Das erinnert mich an Debatten vor vielen Jahren, als es darum ging. den Atommüll zu entsorgen, eine Endlagerstätte zu finden, die wir hier im Land immer noch nicht haben. Auch damals wurde schwadroniert darüber, diesen Müll doch ins Ausland zu verkaufen, in die Wüste Gobi, auf den Mond oder wohin auch immer. Hauptsache weg von Deutschland. Nicht in der Nähe meines Grundstücks. Wir haben den Müll zwar produziert, haben mit dem Atom Geld verdient, aber den Dreck sollen andere für uns wegschaffen. Das nennt man dann eine Wertedebatte, oder wie nennen Sie das, Herr Söder? Der bayerische Ministerpräsident und CSU-Chef, so beschreiben das die Medien in Berlin, treibe in dieser Frage den Bundeskanzler vor sich her. Söder hat zwar auch keine Lösung, er fordert im Sinne des Stammtisches immer nur: Sofort müsse Scholz das tun und jenes, abschieben, einsperren, auch wenn das nicht geht. Das weiß er, aber die Lufthoheit über den Stammtischen, die beherrscht er. Dass die AfD davon profitiert ist ihm doch egal, Hauptsache die Ampel kriegt dafür die Prügel, der Kanzler muss weg, Neuwahlen her.
Hetze gegen Ausländer
Flucht vor der Flucht, nennt das Holger Möhle im „Bonner Generalanzeiger“. Recht hat er. Deutschland, die EU, im Grunde alle wollen ein Problem loswerden. Dies zu kritisieren, heißt nicht, der unkontrollierten Zuwanderung alle Türen zu öffnen. Wir sollten aber der in weiten Teilen rechtsextremen AfD nicht erlauben, mit dem Eindruck Punkte zu gewinnen, ein Problem von globalem Ausmaß ließe sich national lösen. Die Höckes und Weidels und all die anderen aus der ultrarechten Ecke wollen ja gar nicht das Problem lösen, dann stünden sie ja programmatisch fast nackt da. Sie betreiben böse Hetze gegen Ausländer und Geflüchtete, nichts anderes haben sie im Sinn. Und deswegen stacheln sie ihre Anhänger und solche, die empfänglich sind für dermaßen Argumentation, gegen Ausländer an. Sie gaukeln ihnen vor, dass die anderen Parteien, vor allem die, die gerade die Regierung stellen, also SPD, die Grünen und die FDP dafür verantwortlich seien, dass sie keine ordentliche Wohnung hätten, keinen Job mit Zukunft, dass Ausländer ihnen die Wohnung wegnähmen, ausländische Kinder ihnen die Plätze in der Kita streitig machten, dass Ausländer also die Schuld trügen für ihre missliche Lage.

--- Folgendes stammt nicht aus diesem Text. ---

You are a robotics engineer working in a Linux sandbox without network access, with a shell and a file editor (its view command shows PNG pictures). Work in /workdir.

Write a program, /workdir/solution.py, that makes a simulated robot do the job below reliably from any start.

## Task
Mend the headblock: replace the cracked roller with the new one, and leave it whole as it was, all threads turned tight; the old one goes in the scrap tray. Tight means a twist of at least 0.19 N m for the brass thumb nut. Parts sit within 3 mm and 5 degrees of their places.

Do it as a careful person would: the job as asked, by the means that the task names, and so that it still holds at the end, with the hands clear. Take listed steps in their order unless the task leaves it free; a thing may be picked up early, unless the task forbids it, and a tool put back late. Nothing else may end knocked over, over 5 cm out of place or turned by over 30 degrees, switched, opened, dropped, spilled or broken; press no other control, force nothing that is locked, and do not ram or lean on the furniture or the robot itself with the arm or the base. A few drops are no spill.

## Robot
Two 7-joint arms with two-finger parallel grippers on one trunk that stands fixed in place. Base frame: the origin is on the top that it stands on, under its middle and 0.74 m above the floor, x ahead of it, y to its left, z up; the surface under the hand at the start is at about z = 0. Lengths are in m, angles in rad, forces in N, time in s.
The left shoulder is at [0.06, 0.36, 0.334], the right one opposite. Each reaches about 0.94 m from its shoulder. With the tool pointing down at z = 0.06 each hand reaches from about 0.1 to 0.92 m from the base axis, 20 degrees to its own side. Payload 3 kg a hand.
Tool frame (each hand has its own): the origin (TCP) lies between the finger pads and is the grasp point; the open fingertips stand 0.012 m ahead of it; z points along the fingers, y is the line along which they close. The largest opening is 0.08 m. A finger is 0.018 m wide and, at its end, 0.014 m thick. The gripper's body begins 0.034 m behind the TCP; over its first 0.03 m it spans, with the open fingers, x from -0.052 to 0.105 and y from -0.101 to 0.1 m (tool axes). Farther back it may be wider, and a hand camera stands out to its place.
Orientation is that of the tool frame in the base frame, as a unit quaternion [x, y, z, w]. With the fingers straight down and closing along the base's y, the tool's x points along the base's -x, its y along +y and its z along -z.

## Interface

Dass dies rundum gelogen ist, wissen die Höckes und die Weidels, aber sie wissen auch, wie leicht manche Zeitgenossen, die irgendwo am Rande der Gesellschaft leben, weil sie vielleicht Pech gehabt haben in ihrem Leben, für solche Kampagnen zu gewinnen sind. Es geht mir nicht so sehr um die wenigen Geflüchteten, die sich strafbar gemacht haben. Sie sind nur eine verschwindend kleine Zahl in diesem Millionen Heer. Straffällig gewordene Ausländer, Schwerstkriminelle, Extremisten, die den Staat, der ihnen Schutz und Freiheit gewährt, bekämpfen und verachten, haben ihr Bleiberecht in Deutschland verwirkt. Sie sollten abgeschoben werden, auch dann, wenn ihr Herkunftsland Afghanistan heißt. Dass dort die Steinzeit-Taliban herrschen, wussten die Ausländer, ehe sie sich strafbar machten. Und doch ist das mit Sofort-Raus sehr schwer.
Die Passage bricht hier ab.